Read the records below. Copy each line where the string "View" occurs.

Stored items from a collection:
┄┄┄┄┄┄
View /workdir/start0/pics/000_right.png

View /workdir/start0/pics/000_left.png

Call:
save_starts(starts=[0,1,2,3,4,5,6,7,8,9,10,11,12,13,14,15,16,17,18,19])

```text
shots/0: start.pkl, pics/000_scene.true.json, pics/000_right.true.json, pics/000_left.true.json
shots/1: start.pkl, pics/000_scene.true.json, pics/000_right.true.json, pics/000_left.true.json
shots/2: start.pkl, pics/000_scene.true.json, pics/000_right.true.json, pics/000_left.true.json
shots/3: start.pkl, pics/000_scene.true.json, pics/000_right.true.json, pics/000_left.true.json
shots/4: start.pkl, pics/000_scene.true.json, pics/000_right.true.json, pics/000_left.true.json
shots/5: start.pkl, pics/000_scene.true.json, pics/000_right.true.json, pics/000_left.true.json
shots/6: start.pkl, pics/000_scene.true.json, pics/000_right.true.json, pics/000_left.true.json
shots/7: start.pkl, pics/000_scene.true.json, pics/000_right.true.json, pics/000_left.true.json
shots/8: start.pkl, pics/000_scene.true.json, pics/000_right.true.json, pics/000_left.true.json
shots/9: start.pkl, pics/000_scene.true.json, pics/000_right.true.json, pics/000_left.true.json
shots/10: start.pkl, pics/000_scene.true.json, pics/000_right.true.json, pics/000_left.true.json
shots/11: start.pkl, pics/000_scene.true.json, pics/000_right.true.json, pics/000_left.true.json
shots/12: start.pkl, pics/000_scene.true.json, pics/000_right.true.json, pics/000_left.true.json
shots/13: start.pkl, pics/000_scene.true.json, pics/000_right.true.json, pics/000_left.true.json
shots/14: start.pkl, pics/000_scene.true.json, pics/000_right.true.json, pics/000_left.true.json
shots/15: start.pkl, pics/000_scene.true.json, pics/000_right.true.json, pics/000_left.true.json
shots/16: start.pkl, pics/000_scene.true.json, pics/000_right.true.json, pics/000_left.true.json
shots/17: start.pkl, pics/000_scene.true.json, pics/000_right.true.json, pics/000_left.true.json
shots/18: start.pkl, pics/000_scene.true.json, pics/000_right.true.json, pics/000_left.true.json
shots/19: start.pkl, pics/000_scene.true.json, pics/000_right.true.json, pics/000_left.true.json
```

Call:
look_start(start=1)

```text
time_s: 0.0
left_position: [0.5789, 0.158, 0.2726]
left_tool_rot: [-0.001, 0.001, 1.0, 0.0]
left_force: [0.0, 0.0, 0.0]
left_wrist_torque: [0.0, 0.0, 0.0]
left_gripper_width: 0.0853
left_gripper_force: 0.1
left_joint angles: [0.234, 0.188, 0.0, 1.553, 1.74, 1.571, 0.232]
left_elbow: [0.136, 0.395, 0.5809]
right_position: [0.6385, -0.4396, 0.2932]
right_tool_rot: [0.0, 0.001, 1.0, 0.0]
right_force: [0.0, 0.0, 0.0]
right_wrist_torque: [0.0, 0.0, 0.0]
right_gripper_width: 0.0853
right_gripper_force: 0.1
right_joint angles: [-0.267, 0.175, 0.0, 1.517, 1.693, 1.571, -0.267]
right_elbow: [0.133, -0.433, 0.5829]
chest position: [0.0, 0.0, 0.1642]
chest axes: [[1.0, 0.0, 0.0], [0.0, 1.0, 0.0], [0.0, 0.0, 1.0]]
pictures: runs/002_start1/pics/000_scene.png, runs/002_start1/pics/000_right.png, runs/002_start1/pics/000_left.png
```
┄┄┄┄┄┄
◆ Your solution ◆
View /workdir/start0/pics/000_right.png
View /workdir/start0/pics/000_left.png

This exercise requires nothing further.